Вася переписывался со многими бойцами и офицерами, выбывшими из роты в госпитали. Даже те, которые выбыли очень давно, решив обратиться в роту с каким-нибудь посланием и припоминая, кому его адресовать, всегда останавливались на Васе. Не считали ли хлопцы его бессмертным?

О погибших товарищах их родным писал также старшина. Если за убитым не было каких-либо значительных подвигов, Вася сам наделял его такими подвигами. Разве мог Вася безразлично писать о бойце, с которым вместе пробивался трансильванскими лесами, переходил вброд по шею ледяной Муреш, справлял октябрьские праздники под мокрыми скирдами в венгерских хуторах? Нет, про этих людей Вася мог писать только с горячей нежностью, они все выходили у него только выдающимися людьми, разрушавшими дзоты, рвавшими гранатами танки, грудью встречавшими смерть.

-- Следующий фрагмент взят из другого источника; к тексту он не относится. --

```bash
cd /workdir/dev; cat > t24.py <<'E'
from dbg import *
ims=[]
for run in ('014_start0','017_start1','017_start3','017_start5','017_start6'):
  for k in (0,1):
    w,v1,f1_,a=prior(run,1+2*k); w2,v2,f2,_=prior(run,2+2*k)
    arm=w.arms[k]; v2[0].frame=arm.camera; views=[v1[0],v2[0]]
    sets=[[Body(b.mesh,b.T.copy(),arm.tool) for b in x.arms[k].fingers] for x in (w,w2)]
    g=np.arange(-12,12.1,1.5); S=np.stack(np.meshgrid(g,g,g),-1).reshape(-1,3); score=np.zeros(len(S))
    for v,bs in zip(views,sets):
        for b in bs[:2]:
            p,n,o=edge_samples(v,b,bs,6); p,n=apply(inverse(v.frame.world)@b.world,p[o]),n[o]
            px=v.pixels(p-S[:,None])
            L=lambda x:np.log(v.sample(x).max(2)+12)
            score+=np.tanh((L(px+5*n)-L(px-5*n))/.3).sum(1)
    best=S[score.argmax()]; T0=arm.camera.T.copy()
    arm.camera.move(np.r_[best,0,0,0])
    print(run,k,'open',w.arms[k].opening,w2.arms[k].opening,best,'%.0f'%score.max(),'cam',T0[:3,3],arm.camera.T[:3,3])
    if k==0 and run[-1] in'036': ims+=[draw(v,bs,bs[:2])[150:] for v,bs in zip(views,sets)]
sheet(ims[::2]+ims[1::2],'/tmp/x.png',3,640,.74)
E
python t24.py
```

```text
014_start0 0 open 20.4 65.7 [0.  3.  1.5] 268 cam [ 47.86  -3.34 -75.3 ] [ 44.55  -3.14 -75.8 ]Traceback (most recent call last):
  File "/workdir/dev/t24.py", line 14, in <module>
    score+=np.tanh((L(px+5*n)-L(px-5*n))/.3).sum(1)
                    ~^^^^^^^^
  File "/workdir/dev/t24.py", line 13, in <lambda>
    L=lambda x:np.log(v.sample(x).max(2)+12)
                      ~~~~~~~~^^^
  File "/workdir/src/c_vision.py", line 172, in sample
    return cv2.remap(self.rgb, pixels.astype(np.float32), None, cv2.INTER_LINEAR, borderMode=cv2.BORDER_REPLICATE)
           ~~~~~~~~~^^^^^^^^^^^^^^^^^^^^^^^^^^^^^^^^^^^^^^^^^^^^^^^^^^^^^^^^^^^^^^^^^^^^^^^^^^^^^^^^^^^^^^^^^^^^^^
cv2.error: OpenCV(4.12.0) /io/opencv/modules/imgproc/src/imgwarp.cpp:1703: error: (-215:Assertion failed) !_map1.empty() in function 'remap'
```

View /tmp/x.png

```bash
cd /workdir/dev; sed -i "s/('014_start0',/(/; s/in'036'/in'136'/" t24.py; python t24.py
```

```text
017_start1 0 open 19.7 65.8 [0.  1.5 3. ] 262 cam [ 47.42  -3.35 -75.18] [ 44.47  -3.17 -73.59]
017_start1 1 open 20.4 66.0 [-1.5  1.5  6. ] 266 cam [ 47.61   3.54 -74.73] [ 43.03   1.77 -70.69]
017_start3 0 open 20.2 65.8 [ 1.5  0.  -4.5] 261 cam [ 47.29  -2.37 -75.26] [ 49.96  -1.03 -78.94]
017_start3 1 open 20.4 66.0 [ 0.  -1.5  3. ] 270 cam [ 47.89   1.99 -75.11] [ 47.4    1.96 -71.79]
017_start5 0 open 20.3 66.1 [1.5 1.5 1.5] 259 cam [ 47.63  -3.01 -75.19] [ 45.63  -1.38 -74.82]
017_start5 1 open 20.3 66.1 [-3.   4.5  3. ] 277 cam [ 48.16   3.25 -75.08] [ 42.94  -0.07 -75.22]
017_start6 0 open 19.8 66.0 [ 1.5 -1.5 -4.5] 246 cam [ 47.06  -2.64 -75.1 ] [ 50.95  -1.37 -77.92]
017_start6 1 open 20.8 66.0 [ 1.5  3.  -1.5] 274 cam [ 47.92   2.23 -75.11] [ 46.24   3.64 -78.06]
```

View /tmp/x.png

Всех их Вася помнил поименно, новичкам рассказывал о них трогательные легенды, и пусть бы кто-нибудь попробовал высказаться о его товарищах без должного уважения! Это были святые традиции его роты, его честь, слава, и старшина хранил их нетронуто-чистыми в своем сердце. Ибо только в боевой деятельности своей роты он усматривал и смысл своего собственного существования, только с боевым подразделением чувствовал себя настоящим человеком.

И когда он узнал, что перед ним стоит суженая его любимого командира, то, чтобы утешить ее в горе, у него не нашлось ничего более убедительного, чем слова о том, что рота Брянского есть, что она живет. Вася считал, что более высокого утешения, чем это, быть не может.

И Ясногорская поняла его именно так. «Когда у человека уже нет ничего, — подумала она, — когда человеку кажется, что он одинок, как последний колосок на скошенном поле, даже и тогда он ошибается, потому что у него еще остается высшая, самая прекрасная святыня — родной народ. Это так много, что ради этого стоит жить и бороться».

Старшина повел Шуру в дом, что-то шепнул бойцам, и их лица стали серьезными и торжественными. Солдаты отдавали девушке честь с подчеркнутым уважением. В комнате было тепло, потрескивали дрова в печи, и только тут Шура почувствовала, что промерзла до костей — все ее тело дрожало. Ее поили чаем, заплаканные глаза девушки были красны и круглы, как у голубя. Скинув тяжелую, мокрую шинель, она склонилась на угол кушетки и не почувствовала, как заснула.

Ездовые ходили на цыпочках, повар перестал греметь сковородками, на огневую по беспроволочному телеграфу полетела весть о том, что в тылах минометчиков спит на кушетке, смертельно уставшая, красивая худенькая девушка — невеста Брянского.

Шура, вздрагивая, спала беспокойным сном, спала и не спала, видела сны и бредила наяву. Даже во сне тяжело было у нее на сердце.

Когда она проснулась, на столе уже горела свеча, в комнате никого не было, в черные смолистые окна тарахтел дождь, словно в стекло стучались клювиками ласточки, ища, где бы обогреться. На стуле, возле кушетки, лежала ее просушенная шинель, стояли на полу ее керзовые сапоги, начищенные так, что их трудно было узнать.

Шура медленно оделась, прошла на кухню, повар предупредил, что ужин готов. Девушка, поблагодарив, вышла на веранду.

Ветер стучал железной крышей. Глухо, уже по-осеннему гудели деревья, все было окутано густой, непроглядной темнотой. Казалось, что и дождь льется с неба черный, как смола. Фронт молчал, а может быть, его не было слышно из-за ветра. Постепенно глаза привыкли к темноте, и в ней очерчивались силуэты коней возле подвод. Тускло поблескивали наполненные водой колеи.